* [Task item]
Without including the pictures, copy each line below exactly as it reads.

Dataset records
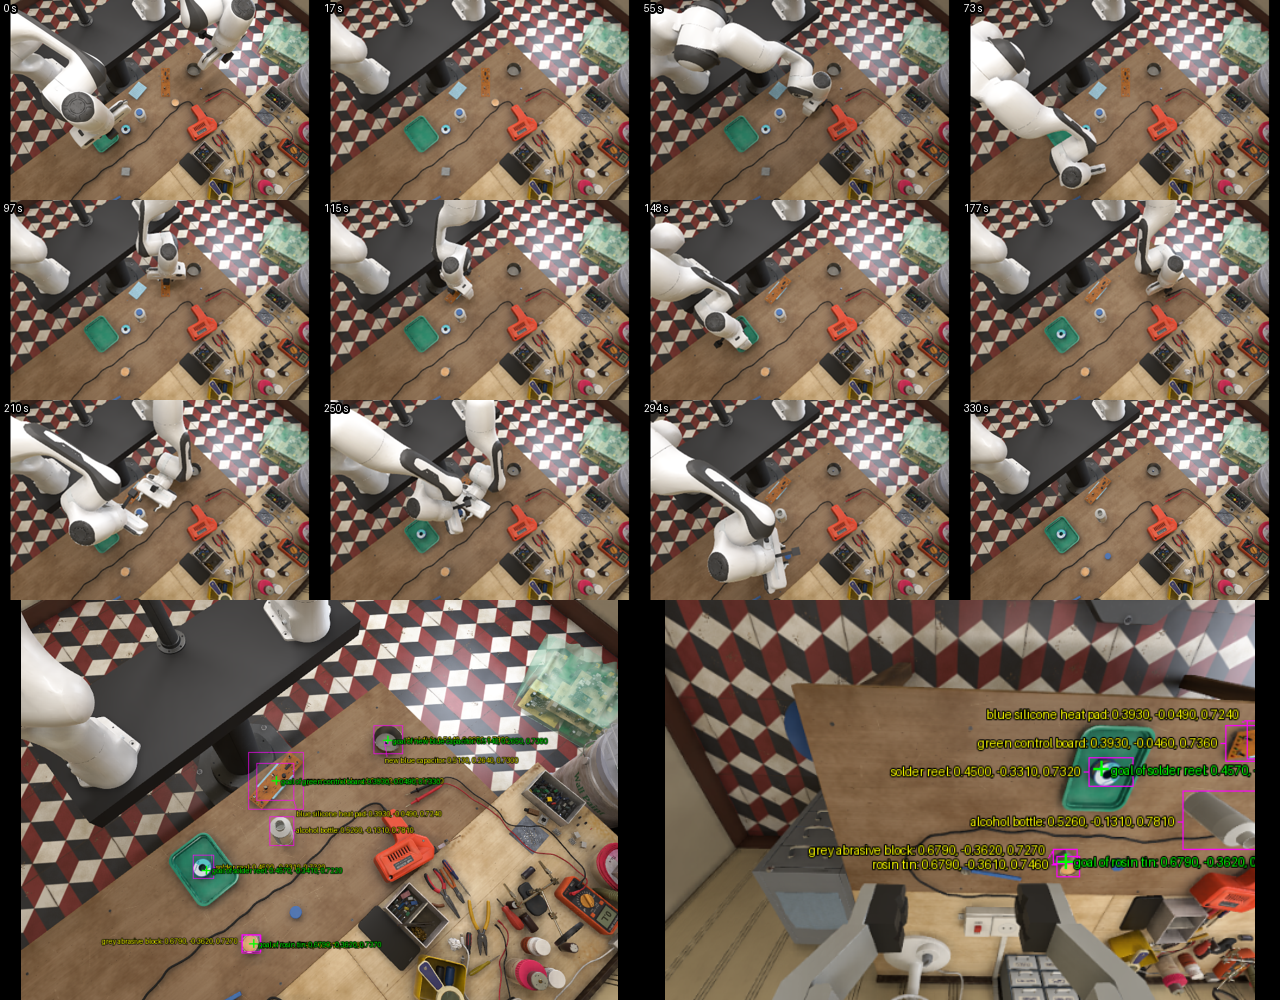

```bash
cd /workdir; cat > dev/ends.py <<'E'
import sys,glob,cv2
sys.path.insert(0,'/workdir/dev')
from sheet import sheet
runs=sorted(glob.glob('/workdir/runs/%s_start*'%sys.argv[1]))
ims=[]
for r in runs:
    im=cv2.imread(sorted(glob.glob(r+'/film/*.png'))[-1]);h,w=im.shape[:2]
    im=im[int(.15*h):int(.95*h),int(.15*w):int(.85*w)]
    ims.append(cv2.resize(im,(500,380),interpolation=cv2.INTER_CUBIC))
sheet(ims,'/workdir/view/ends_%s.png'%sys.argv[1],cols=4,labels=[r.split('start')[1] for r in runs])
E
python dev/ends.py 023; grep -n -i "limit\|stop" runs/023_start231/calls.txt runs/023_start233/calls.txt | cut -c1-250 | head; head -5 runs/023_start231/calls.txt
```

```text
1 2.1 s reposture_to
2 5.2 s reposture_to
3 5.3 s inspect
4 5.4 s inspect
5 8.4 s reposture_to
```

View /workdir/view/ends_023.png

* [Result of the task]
```bash
cd /workdir; cat > dev/ends.py <<'E'
import sys,glob,cv2
sys.path.insert(0,'/workdir/dev')
from sheet import sheet
runs=sorted(glob.glob('/workdir/runs/%s_start*'%sys.argv[1]))
ims=[]
for r in runs:
    im=cv2.imread(sorted(glob.glob(r+'/film/*.png'))[-1]);h,w=im.shape[:2]
    im=im[int(.15*h):int(.95*h),int(.15*w):int(.85*w)]
    ims.append(cv2.resize(im,(500,380),interpolation=cv2.INTER_CUBIC))
sheet(ims,'/workdir/view/ends_%s.png'%sys.argv[1],cols=4,labels=[r.split('start')[1] for r in runs])
E
python dev/ends.py 023; grep -n -i "limit\|stop" runs/023_start231/calls.txt runs/023_start233/calls.txt | cut -c1-250 | head; head -5 runs/023_start231/calls.txt
```

```text
1 2.1 s reposture_to
2 5.2 s reposture_to
3 5.3 s inspect
4 5.4 s inspect
5 8.4 s reposture_to
```

View /workdir/view/ends_023.png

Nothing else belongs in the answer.